Я улыбнулся светлой светской улыбкой, какой Акулине никто никогда не улыбался.
— Кончились твои мытарства на мельнице, малышка. Сказочный принц на вороном коне увезет тебя за тридевять верст отсюда.
Cinderella[159] обалдела. Я вскочил на Тирана, метнул ее поперек седла и поскакал в усадьбу. Там меня поджидала ключница Гертруда фон Ау, старая приживалка семейства фон Хакенов.
Несколько слов об этой необыкновенной личности.
Ау!
Гертруда была похожа на Розу Глеб Российской империи, но любила меня любовью бездетной женщины. Четверть века тому назад папан выписал эту двухметрового роста даму из Померании, потому что матушка была не в состоянии заниматься воспитанием любимого сына. Аристократически узкий матушкин таз так никогда и не оправился от шока моего рождения, когда большелобая головка и широкоплечее тельце Вольдемарчика едва не разорвали ее на две половинки. Очнувшись после разрешения от бремени, она затворилась у себя в будуаре на долгие годы. Родительские функции были переданы Гертруде. Со своей привычкой нюхать табак, нулевыми познаниями в науке и ворчливо выражаемой к барчуку нежностью громадная германка была преувеличенным женским вариантом гувернера Ивана Карловича из ненаписанного «Детства» неродившегося Толстого.

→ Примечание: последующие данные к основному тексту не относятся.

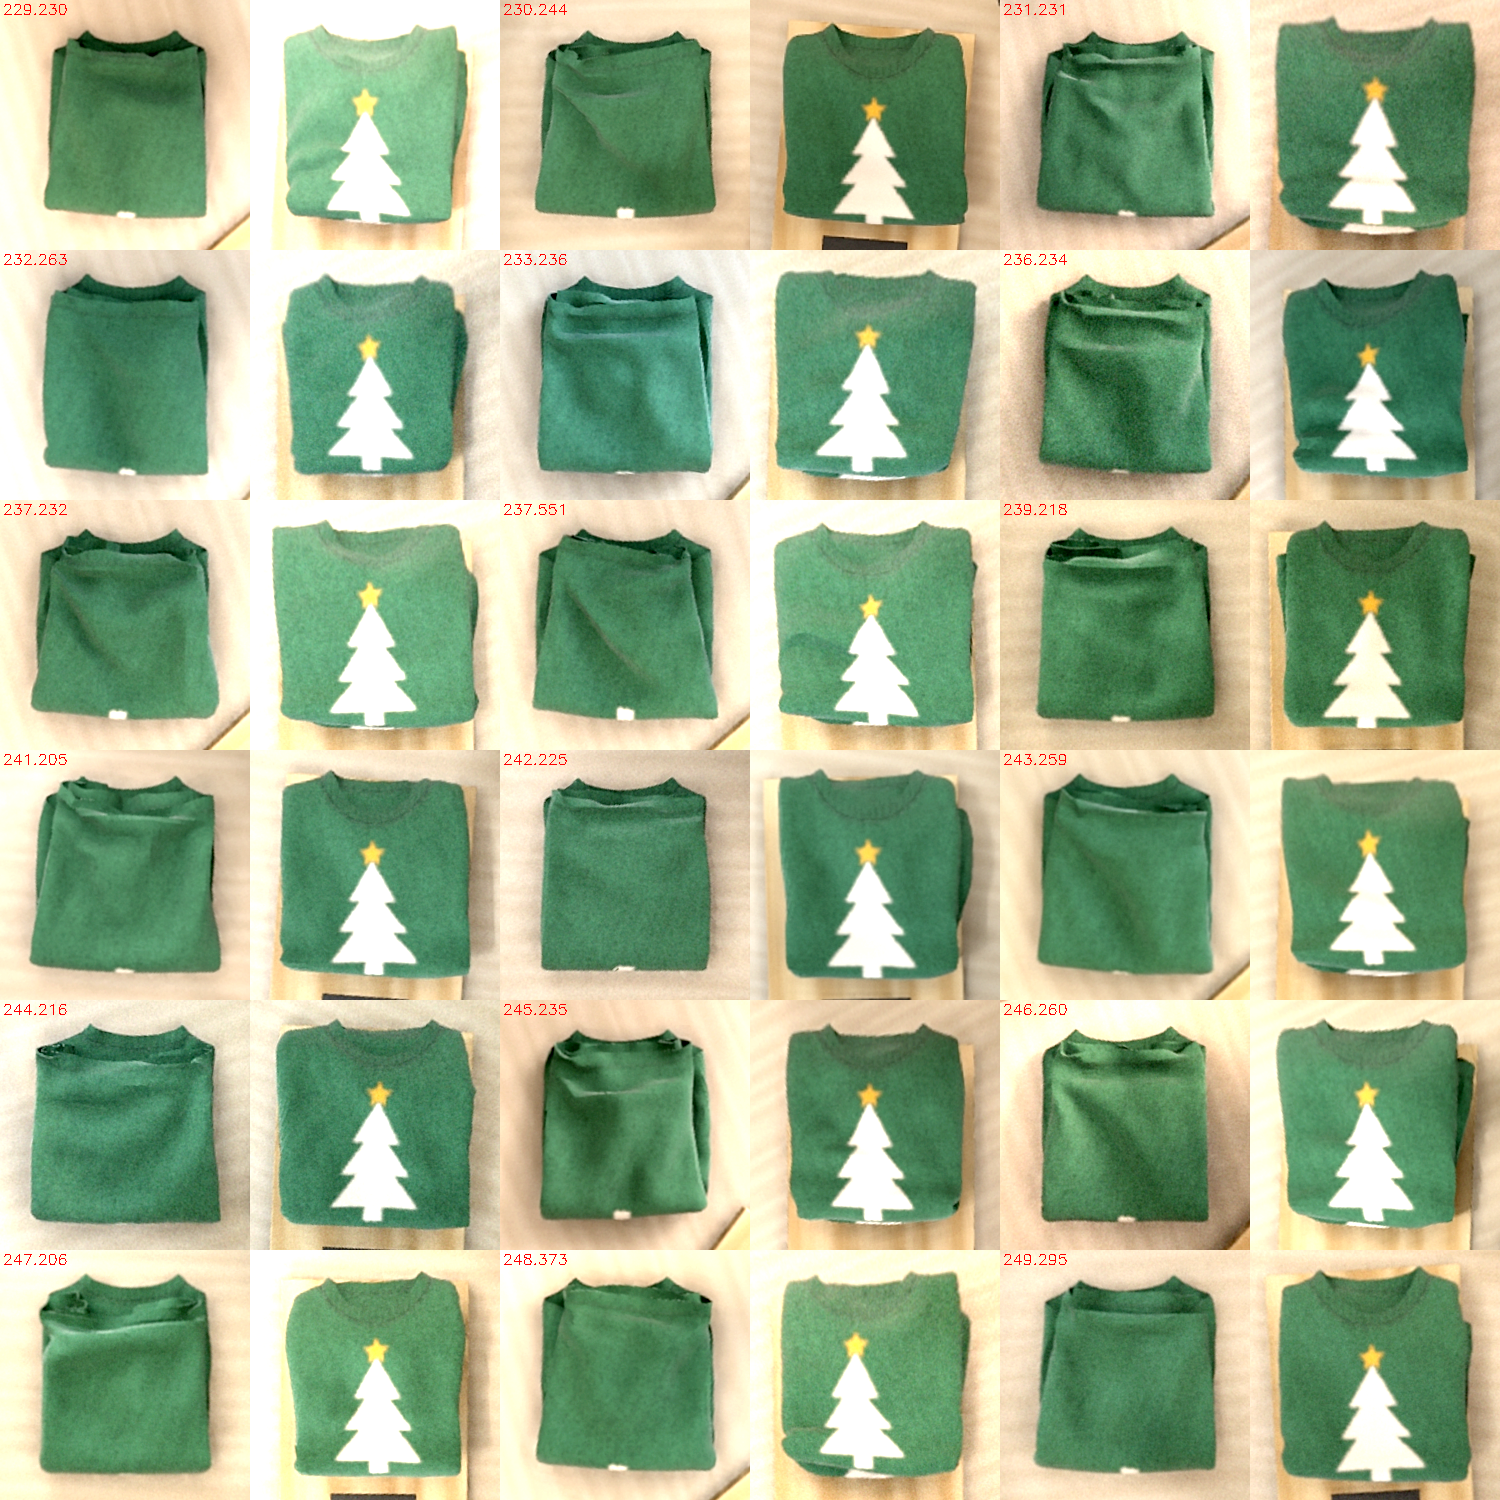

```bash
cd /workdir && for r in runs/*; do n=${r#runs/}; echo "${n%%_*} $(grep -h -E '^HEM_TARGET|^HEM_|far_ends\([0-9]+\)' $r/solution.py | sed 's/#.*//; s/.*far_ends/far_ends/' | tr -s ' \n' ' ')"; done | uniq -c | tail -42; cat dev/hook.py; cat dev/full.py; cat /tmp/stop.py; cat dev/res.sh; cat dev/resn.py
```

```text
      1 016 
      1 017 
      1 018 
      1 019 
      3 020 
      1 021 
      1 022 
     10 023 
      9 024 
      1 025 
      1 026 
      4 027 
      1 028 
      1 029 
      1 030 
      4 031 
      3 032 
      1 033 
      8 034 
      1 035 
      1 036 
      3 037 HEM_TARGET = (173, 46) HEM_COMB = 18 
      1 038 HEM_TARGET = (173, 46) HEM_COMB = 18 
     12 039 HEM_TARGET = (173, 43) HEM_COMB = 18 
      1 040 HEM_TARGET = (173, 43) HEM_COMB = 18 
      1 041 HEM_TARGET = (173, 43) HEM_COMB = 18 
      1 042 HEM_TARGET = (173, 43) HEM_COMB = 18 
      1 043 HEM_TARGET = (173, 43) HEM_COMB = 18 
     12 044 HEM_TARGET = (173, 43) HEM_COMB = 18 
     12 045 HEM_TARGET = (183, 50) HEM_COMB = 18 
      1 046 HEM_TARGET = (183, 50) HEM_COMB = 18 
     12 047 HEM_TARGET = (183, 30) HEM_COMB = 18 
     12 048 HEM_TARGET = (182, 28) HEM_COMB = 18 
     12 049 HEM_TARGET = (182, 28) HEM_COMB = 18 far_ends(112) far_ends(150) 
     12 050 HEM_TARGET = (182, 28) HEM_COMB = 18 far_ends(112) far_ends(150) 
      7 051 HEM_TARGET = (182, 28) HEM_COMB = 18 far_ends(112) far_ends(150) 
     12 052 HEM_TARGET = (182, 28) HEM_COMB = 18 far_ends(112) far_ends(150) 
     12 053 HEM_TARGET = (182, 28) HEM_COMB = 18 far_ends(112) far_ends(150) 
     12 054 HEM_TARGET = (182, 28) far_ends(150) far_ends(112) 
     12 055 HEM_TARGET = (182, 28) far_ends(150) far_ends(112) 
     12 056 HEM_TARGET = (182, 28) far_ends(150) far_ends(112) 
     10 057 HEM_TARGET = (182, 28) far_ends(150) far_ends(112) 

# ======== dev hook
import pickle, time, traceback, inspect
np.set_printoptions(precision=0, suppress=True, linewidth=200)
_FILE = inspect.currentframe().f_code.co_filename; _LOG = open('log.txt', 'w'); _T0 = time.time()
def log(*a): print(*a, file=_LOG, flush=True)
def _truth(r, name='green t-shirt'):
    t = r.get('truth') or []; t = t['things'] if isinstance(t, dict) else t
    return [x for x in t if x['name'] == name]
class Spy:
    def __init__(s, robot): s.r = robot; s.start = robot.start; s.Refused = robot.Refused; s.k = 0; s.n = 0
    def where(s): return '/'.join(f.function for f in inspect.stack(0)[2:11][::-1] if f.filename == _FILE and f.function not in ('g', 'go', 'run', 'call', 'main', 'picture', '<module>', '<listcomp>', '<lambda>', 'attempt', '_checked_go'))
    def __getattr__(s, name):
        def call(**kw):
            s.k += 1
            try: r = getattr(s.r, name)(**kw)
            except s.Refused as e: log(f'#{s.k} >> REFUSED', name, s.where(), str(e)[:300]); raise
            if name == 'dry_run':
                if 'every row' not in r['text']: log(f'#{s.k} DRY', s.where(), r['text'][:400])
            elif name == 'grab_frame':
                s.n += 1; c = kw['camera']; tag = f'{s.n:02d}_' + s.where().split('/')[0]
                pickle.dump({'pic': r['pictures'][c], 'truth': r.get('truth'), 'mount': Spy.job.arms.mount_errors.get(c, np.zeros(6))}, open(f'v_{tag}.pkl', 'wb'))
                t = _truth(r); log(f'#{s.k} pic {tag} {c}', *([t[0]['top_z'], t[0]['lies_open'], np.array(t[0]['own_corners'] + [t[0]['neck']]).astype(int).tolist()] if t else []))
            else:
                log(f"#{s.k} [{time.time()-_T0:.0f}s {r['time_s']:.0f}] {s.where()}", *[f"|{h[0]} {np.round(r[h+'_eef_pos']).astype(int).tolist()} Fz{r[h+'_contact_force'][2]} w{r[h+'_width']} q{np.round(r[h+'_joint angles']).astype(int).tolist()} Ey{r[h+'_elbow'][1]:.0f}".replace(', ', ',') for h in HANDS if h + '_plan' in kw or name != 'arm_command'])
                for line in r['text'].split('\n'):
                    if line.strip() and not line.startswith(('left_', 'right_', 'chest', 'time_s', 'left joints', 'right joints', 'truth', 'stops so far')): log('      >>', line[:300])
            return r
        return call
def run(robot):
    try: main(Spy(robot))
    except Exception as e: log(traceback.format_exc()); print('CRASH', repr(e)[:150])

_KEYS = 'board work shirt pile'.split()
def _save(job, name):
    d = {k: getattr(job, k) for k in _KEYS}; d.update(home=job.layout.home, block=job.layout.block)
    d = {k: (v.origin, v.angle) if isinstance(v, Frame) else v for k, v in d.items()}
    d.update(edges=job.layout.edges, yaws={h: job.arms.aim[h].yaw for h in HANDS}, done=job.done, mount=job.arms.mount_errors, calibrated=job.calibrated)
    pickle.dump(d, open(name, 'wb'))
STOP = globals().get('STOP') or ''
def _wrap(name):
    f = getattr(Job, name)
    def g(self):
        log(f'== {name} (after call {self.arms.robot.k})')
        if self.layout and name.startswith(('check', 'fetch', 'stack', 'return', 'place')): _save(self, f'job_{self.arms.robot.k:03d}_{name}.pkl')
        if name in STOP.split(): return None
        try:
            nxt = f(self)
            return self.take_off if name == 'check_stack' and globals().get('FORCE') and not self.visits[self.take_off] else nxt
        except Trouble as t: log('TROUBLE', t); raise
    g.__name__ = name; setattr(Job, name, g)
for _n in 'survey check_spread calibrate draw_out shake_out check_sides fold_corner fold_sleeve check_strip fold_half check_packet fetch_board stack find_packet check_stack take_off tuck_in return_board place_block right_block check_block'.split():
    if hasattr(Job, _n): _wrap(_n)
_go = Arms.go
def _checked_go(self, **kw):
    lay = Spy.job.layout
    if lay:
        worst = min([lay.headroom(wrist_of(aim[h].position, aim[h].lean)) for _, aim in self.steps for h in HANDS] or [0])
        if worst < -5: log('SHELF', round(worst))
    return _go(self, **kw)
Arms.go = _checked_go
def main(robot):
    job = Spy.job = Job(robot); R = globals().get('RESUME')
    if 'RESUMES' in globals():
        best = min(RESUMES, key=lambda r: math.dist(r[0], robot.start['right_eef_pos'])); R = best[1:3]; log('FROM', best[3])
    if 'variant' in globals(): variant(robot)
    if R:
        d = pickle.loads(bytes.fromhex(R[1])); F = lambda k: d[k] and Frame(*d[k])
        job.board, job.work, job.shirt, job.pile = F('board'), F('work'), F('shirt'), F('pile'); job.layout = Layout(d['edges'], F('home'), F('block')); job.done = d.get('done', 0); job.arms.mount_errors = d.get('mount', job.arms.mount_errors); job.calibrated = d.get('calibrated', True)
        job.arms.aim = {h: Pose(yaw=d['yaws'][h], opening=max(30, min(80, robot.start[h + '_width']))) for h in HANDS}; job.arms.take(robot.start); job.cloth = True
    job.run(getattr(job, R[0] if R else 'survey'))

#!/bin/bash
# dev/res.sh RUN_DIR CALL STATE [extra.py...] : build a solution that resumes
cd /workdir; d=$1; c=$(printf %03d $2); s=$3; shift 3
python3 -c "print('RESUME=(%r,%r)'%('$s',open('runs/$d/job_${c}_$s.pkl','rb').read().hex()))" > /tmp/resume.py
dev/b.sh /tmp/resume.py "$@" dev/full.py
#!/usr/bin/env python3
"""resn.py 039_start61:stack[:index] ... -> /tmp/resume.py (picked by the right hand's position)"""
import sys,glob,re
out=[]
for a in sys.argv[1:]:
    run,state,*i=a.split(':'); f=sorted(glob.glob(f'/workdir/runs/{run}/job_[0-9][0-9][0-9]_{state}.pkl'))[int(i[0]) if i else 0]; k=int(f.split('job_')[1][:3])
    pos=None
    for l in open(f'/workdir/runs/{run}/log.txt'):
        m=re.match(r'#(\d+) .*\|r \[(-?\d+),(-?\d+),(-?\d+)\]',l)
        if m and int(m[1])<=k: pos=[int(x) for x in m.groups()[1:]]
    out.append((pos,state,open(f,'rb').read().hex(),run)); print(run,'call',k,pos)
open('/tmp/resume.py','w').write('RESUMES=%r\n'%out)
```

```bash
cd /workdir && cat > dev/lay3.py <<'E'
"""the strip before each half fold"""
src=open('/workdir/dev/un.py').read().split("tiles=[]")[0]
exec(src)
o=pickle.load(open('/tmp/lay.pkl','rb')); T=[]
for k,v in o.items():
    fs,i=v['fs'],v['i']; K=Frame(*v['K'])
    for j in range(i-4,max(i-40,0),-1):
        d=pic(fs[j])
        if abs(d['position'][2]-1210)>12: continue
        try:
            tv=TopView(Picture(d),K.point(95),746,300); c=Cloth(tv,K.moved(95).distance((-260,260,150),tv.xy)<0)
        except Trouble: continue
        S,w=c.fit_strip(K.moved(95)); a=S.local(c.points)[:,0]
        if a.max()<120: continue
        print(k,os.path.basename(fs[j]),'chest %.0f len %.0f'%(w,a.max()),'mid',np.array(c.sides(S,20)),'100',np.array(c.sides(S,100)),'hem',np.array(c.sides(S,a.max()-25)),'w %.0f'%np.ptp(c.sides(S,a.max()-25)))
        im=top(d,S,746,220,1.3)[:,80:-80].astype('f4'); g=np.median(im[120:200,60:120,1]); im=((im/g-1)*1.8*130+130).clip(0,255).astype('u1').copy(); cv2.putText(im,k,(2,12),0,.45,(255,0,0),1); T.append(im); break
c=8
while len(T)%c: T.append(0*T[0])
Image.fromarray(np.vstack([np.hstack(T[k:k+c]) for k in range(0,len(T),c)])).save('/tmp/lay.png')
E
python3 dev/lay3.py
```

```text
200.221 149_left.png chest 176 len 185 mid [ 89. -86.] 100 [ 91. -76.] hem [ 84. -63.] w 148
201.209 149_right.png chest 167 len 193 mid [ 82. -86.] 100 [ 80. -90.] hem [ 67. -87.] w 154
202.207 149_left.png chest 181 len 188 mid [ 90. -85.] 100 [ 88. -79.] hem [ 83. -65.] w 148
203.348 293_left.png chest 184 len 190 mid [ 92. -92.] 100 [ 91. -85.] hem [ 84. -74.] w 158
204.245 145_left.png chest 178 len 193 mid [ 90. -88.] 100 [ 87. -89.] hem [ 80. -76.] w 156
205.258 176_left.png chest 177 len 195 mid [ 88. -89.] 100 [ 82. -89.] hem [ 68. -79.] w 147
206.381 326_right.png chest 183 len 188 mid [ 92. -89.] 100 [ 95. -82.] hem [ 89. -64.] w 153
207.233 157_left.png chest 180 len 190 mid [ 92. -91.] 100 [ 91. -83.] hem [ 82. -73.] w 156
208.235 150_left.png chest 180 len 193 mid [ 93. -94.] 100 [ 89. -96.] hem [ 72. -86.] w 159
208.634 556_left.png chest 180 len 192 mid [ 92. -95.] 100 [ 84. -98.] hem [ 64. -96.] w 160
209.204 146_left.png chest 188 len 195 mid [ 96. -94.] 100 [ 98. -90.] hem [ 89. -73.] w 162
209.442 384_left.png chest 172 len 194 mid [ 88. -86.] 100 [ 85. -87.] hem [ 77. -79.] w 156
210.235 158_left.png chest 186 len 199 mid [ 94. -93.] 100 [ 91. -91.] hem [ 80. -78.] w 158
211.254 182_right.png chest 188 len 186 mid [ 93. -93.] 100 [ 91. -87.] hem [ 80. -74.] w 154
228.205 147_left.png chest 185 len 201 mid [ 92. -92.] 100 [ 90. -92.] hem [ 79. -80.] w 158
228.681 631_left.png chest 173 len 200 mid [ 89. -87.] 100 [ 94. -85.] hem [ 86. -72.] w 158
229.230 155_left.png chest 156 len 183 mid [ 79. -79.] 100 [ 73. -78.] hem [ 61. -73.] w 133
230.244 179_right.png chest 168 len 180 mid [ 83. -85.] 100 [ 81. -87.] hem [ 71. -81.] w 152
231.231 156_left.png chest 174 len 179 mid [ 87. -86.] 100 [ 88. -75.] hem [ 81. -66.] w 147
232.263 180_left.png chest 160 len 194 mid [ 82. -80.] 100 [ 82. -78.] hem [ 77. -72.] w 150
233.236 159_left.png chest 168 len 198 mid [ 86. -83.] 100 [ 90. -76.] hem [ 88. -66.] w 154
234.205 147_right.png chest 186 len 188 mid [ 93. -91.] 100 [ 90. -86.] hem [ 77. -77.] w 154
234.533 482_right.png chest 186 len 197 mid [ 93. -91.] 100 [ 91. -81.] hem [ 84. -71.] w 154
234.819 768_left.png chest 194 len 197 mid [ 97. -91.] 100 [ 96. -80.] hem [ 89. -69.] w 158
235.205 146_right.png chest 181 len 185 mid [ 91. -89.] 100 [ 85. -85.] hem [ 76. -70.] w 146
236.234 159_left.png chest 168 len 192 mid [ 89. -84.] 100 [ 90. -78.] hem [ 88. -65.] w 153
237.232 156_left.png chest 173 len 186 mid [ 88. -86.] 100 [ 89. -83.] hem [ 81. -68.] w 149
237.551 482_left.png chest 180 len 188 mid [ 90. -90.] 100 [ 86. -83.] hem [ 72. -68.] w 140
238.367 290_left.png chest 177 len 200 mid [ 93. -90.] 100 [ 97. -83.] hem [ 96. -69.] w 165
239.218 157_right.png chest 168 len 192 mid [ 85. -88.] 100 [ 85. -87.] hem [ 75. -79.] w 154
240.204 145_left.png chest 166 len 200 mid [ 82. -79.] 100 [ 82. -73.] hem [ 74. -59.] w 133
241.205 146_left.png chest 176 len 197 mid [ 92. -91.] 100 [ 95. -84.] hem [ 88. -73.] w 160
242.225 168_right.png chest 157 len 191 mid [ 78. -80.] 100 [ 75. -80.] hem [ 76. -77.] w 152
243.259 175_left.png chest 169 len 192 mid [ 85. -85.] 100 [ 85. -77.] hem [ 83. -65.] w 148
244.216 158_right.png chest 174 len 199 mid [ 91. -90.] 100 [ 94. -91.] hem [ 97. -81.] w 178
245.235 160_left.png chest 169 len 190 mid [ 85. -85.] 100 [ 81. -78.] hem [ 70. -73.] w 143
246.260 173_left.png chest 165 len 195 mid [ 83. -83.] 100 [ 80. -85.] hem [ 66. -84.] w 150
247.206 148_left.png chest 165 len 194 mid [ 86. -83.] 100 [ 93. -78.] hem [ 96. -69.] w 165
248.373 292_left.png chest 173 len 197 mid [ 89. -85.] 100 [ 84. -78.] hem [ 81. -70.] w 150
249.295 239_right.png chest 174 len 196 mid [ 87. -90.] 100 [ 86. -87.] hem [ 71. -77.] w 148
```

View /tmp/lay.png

После учебы в Благородном пансионе в той или другой из столиц и пары лет приятной службы в лейб-гусарском полку, где мне часто приходилось гарцевать перед государыней, я вышел в отставку и вернулся в Свидригайлово, к ужасному удовольствию Ау. Здесь, в этом провинциальном парадизе, я вел рассеянный, но радостный образ жизни.
Что же касается милой Mutti,[160] то я не видел ее уже лет десять, но хорошенькие горничные, которым всегда был любезен, шептали мне по секрету, что она еще вполне жива, однако стала набожной и почему-то постоянно отправляет за меня молитвы. Папан же командовал эскадрой на Каспийском море и приезжал в имение раз в пять лет. Семейная жизнь не очень интересовала Конрада Гиацинтовича. Вместо того чтобы спать с супругой, нянчиться со мной или на худой конец навещать своего брата-близнеца Карла, жившего припеваючи в уездном городе Клизме (как ни странно, внешне папан и дядя Карл были совсем непохожи), он предавался прелести азарта. Иными словами, проводил всю побывку, играя в карты с каким-нибудь не вполне разорившимся соседом, который к концу ее становился вполне разорившимся. Увеличив таким образом семейное состояние еще на порядок, отец покидал Свидригайлово, оставляя меня once again in charge.[161]